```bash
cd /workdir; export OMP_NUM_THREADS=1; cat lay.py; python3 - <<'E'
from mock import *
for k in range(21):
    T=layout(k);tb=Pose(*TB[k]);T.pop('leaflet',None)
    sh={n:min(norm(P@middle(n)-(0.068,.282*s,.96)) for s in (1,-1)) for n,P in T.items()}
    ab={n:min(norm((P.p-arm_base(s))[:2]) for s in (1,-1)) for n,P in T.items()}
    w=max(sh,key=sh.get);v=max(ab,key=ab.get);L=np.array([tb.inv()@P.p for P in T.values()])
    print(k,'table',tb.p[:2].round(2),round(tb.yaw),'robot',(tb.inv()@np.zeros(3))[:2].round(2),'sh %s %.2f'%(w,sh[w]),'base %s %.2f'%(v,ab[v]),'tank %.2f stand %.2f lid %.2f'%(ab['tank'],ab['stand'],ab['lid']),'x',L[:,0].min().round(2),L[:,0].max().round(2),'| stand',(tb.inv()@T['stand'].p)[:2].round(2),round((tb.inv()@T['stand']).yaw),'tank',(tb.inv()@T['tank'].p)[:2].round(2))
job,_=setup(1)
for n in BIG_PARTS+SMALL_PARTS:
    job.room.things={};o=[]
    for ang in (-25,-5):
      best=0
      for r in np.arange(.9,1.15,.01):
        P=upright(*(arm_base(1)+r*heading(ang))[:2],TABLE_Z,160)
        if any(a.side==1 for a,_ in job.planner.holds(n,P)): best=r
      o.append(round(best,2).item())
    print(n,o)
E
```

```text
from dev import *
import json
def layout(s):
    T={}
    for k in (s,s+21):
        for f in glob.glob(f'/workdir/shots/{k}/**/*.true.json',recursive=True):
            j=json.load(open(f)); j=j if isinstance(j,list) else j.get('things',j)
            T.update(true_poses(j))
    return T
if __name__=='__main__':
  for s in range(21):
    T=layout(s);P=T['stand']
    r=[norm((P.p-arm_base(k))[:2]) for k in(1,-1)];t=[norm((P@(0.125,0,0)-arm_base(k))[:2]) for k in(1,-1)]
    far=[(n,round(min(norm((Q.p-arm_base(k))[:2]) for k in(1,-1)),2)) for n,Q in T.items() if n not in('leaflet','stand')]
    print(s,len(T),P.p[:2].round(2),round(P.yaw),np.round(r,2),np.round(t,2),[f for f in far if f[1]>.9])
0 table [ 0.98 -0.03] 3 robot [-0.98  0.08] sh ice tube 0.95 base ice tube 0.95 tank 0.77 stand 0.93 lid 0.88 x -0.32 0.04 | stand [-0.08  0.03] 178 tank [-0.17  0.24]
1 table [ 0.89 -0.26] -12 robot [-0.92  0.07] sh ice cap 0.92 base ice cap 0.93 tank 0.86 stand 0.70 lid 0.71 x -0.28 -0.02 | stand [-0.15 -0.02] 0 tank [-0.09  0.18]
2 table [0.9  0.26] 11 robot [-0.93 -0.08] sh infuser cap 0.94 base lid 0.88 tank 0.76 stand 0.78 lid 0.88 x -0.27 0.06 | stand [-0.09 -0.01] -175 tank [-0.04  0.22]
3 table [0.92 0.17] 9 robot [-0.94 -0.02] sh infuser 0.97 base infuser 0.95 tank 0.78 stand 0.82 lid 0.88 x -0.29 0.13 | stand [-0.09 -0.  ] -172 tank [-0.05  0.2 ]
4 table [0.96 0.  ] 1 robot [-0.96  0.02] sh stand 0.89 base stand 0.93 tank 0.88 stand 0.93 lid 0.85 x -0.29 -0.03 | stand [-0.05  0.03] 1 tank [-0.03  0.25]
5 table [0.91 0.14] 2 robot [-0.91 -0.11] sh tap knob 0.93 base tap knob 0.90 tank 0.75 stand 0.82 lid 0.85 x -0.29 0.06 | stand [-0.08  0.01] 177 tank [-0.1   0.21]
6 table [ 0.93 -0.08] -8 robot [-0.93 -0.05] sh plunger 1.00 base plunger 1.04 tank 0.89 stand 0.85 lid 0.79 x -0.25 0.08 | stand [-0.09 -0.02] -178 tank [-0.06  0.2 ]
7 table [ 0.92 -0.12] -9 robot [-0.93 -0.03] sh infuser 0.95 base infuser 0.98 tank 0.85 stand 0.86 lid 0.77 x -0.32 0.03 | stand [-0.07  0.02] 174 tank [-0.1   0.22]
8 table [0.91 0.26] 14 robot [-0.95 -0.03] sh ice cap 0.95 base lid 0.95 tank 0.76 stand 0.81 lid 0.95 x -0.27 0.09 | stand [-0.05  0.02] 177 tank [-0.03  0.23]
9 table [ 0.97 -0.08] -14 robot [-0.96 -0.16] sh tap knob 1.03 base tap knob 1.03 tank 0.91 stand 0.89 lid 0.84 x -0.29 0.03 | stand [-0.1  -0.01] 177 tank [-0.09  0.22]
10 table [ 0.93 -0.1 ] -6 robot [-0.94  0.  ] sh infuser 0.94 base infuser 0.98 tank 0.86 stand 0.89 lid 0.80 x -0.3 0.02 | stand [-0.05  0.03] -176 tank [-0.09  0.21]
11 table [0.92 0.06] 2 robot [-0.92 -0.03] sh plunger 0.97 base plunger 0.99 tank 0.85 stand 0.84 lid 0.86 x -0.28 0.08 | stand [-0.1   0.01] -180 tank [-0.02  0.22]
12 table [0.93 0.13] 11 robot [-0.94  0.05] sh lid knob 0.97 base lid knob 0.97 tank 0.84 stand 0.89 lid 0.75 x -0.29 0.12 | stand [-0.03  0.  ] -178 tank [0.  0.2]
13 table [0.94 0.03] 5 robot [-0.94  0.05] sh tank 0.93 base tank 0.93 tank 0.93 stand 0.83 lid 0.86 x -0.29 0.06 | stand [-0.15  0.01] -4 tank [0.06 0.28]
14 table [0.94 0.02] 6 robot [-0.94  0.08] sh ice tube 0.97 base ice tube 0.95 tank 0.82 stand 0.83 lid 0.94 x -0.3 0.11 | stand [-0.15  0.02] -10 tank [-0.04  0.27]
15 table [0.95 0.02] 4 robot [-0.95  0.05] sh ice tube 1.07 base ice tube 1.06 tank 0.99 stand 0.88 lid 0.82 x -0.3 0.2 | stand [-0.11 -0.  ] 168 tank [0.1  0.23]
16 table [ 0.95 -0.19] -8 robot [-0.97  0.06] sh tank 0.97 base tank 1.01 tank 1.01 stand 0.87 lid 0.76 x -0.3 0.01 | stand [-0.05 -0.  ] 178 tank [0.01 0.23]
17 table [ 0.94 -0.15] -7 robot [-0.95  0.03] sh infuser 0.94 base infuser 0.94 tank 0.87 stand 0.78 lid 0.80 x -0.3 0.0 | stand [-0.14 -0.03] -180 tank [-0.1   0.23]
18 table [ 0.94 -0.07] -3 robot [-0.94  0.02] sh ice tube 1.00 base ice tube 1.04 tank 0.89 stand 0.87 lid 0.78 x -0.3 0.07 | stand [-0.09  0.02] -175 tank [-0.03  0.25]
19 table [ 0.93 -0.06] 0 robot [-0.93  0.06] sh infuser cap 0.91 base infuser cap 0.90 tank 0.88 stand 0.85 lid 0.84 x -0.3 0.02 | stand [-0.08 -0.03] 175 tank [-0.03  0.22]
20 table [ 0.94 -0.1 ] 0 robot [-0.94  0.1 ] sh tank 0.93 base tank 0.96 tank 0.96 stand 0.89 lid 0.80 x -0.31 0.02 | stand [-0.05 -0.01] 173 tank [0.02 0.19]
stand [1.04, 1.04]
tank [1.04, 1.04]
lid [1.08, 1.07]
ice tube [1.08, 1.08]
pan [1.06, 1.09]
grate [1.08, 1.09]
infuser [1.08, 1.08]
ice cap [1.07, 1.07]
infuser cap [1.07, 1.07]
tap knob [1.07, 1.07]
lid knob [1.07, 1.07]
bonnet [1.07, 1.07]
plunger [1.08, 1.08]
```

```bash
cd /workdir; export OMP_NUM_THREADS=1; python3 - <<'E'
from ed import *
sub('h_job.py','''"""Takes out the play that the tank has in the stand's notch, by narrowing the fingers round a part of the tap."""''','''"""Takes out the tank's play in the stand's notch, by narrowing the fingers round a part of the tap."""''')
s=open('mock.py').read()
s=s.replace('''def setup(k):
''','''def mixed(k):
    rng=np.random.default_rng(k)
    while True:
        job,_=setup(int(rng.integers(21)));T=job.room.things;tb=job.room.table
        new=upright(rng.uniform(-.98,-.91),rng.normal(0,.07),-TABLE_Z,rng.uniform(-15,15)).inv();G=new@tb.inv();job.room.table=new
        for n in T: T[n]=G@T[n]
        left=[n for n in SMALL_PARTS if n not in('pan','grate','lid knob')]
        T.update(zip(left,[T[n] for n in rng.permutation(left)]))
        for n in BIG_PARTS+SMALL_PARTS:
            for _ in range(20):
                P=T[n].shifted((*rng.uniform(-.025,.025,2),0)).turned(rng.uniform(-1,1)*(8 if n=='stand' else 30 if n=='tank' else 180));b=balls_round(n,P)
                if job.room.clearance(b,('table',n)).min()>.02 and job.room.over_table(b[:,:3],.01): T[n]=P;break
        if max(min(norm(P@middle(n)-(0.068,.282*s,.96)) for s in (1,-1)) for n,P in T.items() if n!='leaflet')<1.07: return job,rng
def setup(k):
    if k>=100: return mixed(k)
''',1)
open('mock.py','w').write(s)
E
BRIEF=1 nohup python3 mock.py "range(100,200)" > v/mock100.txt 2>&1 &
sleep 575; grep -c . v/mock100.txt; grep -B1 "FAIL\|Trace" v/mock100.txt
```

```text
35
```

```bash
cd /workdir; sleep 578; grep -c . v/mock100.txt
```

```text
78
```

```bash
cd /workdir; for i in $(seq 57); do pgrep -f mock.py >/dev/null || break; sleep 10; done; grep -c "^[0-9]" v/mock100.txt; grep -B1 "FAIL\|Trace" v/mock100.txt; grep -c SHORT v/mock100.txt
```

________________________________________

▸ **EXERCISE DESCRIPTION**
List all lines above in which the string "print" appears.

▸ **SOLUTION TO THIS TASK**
    print(k,'table',tb.p[:2].round(2),round(tb.yaw),'robot',(tb.inv()@np.zeros(3))[:2].round(2),'sh %s %.2f'%(w,sh[w]),'base %s %.2f'%(v,ab[v]),'tank %.2f stand %.2f lid %.2f'%(ab['tank'],ab['stand'],ab['lid']),'x',L[:,0].min().round(2),L[:,0].max().round(2),'| stand',(tb.inv()@T['stand'].p)[:2].round(2),round((tb.inv()@T['stand']).yaw),'tank',(tb.inv()@T['tank'].p)[:2].round(2))
    print(n,o)
    print(s,len(T),P.p[:2].round(2),round(P.yaw),np.round(r,2),np.round(t,2),[f for f in far if f[1]>.9])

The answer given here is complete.